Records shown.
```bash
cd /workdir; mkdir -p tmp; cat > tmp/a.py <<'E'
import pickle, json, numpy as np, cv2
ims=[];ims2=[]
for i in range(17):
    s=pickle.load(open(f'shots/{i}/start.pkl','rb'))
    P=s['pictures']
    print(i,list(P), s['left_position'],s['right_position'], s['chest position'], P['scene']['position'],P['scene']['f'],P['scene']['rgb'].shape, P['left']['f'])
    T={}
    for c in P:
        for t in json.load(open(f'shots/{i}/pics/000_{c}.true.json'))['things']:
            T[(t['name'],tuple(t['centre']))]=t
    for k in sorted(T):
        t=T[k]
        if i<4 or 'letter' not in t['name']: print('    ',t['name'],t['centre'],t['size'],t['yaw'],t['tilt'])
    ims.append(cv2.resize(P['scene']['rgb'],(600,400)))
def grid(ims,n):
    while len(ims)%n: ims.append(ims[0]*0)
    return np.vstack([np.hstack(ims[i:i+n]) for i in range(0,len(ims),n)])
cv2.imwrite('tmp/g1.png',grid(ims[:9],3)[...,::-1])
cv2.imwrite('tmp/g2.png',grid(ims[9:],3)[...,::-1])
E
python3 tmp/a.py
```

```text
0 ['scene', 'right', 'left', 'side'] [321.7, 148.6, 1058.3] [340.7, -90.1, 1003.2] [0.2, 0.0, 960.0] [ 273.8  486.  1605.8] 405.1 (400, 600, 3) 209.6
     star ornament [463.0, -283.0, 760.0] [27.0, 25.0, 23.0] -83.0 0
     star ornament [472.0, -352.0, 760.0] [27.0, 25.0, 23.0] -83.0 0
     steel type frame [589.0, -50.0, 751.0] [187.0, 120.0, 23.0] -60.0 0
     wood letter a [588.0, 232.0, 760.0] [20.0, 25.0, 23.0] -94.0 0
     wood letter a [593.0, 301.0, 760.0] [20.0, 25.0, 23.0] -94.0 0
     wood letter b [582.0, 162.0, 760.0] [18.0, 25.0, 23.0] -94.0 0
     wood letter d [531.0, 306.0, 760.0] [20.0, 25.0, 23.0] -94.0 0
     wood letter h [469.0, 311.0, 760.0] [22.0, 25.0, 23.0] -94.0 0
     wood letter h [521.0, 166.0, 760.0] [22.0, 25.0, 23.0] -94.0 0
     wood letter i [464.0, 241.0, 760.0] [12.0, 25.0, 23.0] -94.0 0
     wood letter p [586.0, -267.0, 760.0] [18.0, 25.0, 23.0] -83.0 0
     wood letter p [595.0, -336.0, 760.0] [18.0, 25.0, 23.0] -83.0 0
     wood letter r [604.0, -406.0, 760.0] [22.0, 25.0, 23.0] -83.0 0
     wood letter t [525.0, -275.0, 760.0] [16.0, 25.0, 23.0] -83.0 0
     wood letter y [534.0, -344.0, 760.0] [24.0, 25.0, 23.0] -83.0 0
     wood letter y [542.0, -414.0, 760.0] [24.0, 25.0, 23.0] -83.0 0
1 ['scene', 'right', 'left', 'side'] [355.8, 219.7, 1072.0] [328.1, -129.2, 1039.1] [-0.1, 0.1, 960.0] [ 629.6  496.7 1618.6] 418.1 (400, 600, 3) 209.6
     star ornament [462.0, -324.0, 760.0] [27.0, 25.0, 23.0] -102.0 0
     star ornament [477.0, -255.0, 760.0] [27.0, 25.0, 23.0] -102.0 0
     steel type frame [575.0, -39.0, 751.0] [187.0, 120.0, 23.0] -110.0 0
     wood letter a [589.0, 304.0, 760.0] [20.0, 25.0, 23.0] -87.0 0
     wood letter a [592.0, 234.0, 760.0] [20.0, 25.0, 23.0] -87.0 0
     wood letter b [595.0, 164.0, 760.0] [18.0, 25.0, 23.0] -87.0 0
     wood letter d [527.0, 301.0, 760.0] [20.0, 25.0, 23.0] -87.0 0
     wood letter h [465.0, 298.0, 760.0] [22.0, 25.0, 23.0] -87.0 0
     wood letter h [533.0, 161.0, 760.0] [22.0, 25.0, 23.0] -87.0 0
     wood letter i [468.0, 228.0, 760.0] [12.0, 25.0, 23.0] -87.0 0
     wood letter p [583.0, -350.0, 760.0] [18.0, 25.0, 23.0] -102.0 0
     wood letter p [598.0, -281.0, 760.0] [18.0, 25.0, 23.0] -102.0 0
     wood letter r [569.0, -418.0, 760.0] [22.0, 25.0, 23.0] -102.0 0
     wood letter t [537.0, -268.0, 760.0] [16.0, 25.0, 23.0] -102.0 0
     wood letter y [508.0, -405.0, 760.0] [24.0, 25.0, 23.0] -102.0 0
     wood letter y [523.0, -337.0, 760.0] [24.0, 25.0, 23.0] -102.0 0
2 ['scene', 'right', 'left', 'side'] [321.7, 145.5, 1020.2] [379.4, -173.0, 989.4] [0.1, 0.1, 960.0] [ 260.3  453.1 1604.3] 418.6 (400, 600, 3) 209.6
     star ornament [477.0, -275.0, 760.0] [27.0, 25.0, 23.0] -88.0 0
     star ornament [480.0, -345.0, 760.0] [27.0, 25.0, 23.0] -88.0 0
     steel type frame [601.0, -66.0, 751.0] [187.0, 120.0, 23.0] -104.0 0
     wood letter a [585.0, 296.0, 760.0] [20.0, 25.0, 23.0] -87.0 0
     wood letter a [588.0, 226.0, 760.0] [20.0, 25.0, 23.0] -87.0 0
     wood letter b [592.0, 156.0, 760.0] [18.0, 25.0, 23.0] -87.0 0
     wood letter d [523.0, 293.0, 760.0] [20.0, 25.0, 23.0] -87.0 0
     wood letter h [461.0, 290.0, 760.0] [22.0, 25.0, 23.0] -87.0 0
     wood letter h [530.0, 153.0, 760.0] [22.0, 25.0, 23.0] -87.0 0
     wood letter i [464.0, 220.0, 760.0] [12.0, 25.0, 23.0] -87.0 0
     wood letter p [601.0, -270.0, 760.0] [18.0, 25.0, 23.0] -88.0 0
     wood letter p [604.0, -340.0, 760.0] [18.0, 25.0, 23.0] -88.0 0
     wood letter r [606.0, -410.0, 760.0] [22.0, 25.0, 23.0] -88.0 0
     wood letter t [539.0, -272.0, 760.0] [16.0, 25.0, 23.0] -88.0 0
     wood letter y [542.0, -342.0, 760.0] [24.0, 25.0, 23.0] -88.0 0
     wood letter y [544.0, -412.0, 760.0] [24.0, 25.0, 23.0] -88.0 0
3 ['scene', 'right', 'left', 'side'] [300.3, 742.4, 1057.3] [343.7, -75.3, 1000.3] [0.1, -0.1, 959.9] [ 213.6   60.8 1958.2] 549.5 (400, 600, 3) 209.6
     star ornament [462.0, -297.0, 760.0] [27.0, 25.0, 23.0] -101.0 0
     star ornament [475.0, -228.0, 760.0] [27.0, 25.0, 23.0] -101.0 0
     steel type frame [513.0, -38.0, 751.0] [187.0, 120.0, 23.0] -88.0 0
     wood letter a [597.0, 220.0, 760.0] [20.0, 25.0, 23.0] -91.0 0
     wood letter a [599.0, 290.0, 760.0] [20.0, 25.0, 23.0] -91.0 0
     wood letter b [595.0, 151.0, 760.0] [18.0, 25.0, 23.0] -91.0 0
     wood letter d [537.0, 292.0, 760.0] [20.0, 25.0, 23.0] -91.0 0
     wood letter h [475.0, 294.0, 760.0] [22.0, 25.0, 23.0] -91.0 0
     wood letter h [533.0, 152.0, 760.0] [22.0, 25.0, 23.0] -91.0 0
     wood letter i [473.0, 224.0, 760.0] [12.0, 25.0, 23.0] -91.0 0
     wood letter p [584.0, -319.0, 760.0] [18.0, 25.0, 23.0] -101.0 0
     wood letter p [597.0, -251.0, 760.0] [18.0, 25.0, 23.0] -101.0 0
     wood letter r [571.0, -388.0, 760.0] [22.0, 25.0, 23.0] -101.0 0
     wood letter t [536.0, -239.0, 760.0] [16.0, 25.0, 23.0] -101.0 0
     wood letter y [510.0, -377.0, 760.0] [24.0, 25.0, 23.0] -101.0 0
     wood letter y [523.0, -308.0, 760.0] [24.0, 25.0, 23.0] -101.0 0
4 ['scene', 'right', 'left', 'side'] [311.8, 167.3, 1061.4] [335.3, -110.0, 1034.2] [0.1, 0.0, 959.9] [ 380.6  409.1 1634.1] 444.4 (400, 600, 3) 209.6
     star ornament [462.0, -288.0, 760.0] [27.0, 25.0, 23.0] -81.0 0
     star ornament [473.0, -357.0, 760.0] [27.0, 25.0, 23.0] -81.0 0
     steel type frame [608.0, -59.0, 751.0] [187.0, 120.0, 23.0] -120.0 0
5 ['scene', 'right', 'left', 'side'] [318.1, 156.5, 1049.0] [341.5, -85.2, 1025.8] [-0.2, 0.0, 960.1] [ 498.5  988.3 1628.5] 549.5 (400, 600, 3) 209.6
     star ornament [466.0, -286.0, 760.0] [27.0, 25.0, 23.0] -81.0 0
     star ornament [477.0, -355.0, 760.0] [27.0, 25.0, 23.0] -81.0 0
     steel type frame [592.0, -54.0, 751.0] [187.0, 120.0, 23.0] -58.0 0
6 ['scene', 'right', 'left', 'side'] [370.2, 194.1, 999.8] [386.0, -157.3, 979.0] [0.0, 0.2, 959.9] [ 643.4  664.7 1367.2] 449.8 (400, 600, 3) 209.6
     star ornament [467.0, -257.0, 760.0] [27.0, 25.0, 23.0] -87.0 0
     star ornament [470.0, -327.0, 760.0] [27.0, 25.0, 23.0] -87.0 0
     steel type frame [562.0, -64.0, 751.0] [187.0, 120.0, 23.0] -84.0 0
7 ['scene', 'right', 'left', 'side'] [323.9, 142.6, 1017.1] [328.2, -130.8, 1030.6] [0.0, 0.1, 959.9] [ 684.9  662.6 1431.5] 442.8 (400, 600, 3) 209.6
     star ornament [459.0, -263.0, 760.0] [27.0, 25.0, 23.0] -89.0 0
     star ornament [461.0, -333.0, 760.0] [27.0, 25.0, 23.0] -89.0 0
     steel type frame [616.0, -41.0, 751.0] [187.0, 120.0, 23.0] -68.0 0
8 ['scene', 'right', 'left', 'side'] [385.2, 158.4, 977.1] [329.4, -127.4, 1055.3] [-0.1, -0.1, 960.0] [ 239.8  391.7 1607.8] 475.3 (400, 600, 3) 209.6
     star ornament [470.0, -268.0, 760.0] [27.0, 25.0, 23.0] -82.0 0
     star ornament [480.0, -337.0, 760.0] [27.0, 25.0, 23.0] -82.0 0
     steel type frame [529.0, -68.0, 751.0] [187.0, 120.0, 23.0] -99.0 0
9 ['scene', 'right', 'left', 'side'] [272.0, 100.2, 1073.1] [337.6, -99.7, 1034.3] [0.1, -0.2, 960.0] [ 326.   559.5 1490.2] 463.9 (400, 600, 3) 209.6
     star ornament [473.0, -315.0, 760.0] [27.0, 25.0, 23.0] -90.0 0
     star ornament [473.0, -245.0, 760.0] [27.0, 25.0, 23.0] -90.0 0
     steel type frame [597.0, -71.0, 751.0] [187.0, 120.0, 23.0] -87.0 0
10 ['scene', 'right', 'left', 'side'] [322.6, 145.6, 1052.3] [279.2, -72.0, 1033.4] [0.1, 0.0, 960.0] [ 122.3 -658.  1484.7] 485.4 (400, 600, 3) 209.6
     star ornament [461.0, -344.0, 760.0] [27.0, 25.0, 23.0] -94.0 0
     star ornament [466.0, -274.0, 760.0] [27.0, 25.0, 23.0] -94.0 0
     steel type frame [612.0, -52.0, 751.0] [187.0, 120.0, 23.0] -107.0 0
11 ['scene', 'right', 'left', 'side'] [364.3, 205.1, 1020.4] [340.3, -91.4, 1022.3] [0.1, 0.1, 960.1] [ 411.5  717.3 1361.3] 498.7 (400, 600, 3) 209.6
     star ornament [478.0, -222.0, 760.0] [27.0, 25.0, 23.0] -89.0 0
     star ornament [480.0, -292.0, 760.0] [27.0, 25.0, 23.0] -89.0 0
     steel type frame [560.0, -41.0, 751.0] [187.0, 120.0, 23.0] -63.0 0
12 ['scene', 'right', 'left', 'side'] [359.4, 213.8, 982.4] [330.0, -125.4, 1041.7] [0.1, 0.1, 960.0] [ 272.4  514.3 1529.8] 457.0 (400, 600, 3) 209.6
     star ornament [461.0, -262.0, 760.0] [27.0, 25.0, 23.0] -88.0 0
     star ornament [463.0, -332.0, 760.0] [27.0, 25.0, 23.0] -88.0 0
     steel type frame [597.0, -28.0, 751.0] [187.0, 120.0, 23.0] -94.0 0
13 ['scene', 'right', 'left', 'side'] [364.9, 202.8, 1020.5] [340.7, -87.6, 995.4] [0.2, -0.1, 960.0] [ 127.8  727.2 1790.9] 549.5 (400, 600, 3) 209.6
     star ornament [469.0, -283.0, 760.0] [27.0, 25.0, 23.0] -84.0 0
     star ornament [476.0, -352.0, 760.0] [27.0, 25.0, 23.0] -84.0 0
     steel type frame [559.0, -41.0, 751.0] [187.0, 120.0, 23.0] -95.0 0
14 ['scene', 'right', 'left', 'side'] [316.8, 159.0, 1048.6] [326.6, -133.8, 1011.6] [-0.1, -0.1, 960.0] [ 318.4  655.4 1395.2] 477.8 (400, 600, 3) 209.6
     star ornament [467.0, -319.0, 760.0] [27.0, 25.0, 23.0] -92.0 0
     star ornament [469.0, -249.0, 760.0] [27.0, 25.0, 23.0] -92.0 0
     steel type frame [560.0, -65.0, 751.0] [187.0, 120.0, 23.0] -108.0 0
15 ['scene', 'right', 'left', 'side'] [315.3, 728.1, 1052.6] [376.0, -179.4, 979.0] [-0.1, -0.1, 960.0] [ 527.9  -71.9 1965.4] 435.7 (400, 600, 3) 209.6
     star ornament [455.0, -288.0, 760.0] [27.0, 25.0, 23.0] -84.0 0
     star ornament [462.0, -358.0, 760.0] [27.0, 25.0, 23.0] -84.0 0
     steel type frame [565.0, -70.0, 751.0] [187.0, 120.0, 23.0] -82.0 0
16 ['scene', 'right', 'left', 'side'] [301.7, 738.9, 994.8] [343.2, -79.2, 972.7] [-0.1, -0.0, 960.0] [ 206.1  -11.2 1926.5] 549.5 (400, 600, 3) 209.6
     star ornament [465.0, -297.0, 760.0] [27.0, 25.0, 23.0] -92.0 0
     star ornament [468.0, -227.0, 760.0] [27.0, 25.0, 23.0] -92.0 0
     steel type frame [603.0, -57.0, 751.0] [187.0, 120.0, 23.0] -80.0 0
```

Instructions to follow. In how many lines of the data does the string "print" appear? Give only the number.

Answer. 2